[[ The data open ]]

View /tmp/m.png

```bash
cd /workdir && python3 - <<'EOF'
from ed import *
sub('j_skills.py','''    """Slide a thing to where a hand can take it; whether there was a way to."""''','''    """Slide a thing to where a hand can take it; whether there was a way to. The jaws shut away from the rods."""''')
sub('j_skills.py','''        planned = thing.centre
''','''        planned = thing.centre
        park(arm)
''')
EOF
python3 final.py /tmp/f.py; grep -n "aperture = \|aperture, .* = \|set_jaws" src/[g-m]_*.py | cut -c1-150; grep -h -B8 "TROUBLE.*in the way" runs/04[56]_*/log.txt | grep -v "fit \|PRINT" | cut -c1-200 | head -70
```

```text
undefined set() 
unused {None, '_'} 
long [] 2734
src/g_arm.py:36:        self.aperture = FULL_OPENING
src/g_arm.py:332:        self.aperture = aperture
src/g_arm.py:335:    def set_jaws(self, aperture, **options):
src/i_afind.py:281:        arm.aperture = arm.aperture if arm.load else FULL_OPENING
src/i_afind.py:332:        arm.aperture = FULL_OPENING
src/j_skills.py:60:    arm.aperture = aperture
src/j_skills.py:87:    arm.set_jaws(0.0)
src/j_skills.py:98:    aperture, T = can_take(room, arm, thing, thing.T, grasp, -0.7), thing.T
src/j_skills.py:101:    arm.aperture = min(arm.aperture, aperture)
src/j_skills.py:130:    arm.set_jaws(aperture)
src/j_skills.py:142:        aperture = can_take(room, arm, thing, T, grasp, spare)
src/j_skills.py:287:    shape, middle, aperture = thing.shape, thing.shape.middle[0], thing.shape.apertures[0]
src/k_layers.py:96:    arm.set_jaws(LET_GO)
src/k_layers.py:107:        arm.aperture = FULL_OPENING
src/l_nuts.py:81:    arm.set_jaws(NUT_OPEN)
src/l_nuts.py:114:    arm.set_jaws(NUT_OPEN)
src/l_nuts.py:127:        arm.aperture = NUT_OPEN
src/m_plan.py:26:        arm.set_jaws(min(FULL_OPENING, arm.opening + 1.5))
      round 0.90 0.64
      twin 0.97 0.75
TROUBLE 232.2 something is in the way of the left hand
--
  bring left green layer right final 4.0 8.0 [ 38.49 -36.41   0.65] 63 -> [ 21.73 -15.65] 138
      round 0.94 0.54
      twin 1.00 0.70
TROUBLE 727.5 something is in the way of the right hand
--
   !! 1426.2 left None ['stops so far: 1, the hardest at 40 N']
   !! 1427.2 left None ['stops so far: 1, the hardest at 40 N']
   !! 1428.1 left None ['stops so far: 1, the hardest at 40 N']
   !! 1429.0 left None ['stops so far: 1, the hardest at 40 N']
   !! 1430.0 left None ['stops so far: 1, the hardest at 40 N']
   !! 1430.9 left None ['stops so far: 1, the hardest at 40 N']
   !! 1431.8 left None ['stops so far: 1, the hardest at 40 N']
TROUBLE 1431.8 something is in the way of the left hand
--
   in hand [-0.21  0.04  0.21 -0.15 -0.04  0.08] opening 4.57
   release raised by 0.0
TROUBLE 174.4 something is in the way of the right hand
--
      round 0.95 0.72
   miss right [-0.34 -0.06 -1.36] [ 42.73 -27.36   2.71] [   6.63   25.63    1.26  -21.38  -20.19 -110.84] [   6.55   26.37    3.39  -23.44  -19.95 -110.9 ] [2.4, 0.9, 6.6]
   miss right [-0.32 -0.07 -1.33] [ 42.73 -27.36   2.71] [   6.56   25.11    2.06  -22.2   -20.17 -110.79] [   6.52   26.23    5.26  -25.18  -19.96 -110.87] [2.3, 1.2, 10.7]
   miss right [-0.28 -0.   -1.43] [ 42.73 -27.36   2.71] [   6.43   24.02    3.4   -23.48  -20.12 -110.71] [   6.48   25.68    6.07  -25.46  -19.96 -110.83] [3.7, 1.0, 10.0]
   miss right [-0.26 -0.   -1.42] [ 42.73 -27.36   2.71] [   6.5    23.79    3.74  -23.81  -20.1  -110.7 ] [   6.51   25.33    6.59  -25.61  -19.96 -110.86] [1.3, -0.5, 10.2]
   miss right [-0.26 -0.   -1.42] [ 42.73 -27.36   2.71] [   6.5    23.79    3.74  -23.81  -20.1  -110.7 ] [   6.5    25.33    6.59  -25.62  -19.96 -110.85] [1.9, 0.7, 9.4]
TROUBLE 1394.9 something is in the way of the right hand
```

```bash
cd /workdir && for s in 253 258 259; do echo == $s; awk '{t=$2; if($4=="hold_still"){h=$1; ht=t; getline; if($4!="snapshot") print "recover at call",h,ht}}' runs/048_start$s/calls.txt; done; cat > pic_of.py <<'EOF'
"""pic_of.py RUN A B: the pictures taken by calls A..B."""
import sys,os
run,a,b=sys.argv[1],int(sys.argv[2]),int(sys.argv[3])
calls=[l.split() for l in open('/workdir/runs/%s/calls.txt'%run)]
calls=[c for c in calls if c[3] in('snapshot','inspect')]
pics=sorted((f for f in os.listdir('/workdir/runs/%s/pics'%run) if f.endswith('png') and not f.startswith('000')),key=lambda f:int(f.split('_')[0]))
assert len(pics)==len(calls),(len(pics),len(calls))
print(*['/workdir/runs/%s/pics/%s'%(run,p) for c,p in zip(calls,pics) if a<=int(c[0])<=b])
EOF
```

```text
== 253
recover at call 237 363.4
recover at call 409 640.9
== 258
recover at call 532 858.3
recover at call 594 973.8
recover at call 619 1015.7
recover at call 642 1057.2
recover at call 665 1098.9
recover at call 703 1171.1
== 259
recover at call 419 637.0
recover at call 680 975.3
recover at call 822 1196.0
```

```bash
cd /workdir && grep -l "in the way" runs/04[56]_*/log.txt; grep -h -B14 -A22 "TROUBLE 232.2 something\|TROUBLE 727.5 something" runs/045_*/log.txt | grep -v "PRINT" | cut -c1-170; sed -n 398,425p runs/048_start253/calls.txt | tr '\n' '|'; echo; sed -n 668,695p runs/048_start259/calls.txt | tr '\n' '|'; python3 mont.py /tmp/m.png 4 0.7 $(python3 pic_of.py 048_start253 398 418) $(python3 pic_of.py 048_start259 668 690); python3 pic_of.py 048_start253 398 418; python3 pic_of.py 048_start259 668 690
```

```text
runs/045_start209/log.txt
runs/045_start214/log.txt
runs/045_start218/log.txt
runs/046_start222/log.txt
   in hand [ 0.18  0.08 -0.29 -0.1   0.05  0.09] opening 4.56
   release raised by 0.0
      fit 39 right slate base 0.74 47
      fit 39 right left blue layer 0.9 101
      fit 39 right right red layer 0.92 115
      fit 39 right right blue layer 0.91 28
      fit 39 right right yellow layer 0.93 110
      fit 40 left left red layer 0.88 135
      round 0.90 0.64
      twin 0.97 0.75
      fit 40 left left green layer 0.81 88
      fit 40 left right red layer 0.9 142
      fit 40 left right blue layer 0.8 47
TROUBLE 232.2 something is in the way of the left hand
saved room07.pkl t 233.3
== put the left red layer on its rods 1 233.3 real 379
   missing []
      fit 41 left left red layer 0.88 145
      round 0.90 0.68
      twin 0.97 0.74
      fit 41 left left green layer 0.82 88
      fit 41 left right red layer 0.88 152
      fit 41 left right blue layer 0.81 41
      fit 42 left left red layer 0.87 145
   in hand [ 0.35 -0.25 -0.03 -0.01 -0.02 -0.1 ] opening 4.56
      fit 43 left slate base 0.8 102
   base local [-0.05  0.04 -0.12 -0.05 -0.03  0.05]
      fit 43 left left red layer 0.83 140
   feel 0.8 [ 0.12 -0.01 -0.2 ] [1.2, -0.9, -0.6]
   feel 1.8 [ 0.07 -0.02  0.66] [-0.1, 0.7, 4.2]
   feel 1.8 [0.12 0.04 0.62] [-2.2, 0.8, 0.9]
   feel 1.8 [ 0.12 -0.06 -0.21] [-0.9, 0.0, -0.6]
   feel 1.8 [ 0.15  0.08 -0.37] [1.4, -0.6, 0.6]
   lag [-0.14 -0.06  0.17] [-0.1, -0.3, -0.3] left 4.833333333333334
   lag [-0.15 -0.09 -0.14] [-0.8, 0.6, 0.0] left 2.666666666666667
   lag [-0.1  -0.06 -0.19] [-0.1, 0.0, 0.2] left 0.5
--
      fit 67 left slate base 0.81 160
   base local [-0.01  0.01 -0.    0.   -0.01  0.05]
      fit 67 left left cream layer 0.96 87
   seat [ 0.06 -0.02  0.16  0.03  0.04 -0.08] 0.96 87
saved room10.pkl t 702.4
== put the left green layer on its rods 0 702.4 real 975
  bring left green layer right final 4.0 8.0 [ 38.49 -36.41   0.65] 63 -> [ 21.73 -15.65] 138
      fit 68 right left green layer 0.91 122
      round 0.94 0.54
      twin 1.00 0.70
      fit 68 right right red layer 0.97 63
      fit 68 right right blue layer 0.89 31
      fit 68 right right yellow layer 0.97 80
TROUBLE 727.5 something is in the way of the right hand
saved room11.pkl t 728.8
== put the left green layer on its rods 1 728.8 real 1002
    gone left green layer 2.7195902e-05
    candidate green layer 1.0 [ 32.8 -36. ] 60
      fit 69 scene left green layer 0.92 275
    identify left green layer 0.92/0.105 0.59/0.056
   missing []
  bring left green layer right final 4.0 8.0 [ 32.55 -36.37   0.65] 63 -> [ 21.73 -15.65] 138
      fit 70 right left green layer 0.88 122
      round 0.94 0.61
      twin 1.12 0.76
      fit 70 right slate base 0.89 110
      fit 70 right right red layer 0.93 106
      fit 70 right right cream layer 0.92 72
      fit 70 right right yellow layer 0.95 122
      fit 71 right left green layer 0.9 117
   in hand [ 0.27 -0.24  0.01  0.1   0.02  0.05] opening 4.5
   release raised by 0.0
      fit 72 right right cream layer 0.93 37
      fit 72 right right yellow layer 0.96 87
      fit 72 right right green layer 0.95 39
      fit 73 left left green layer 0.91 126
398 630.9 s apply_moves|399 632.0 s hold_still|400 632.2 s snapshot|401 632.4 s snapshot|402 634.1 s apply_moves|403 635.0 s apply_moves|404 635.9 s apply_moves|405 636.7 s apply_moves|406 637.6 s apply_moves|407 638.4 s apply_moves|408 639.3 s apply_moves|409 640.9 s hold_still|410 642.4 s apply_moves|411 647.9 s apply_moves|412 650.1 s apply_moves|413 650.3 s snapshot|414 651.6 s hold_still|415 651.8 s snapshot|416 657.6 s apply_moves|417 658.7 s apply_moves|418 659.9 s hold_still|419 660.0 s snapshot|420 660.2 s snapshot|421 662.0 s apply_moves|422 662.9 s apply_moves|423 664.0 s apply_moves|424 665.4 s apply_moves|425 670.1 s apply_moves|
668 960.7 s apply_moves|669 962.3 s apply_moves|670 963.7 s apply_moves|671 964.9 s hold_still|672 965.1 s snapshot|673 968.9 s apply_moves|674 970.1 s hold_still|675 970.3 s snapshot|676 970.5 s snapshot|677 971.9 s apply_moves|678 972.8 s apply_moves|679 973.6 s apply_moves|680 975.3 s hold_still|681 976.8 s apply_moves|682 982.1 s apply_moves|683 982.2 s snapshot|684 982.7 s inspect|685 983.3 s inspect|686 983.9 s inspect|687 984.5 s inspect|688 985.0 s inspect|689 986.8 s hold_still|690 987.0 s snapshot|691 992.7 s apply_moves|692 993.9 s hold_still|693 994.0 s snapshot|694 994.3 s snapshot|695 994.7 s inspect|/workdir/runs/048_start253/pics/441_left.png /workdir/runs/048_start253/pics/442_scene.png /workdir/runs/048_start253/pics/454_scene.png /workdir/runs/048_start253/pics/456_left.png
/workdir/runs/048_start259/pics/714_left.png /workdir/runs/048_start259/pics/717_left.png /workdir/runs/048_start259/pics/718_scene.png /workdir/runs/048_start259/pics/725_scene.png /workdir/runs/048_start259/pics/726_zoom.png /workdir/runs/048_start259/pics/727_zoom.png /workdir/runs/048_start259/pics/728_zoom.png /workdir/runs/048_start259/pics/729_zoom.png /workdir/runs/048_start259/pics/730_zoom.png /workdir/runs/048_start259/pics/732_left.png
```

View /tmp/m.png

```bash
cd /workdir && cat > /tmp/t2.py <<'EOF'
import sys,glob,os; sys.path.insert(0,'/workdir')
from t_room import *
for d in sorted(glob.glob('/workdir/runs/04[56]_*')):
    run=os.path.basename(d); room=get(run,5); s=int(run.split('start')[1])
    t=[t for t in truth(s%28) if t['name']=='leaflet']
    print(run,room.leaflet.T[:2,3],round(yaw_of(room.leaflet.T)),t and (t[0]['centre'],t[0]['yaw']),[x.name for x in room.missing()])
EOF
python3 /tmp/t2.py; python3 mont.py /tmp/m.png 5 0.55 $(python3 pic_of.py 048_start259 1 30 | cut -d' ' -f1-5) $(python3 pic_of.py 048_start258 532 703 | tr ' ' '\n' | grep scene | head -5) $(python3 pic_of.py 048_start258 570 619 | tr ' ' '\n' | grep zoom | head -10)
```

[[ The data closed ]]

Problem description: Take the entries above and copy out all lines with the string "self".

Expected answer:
src/g_arm.py:36:        self.aperture = FULL_OPENING
src/g_arm.py:332:        self.aperture = aperture
src/g_arm.py:335:    def set_jaws(self, aperture, **options):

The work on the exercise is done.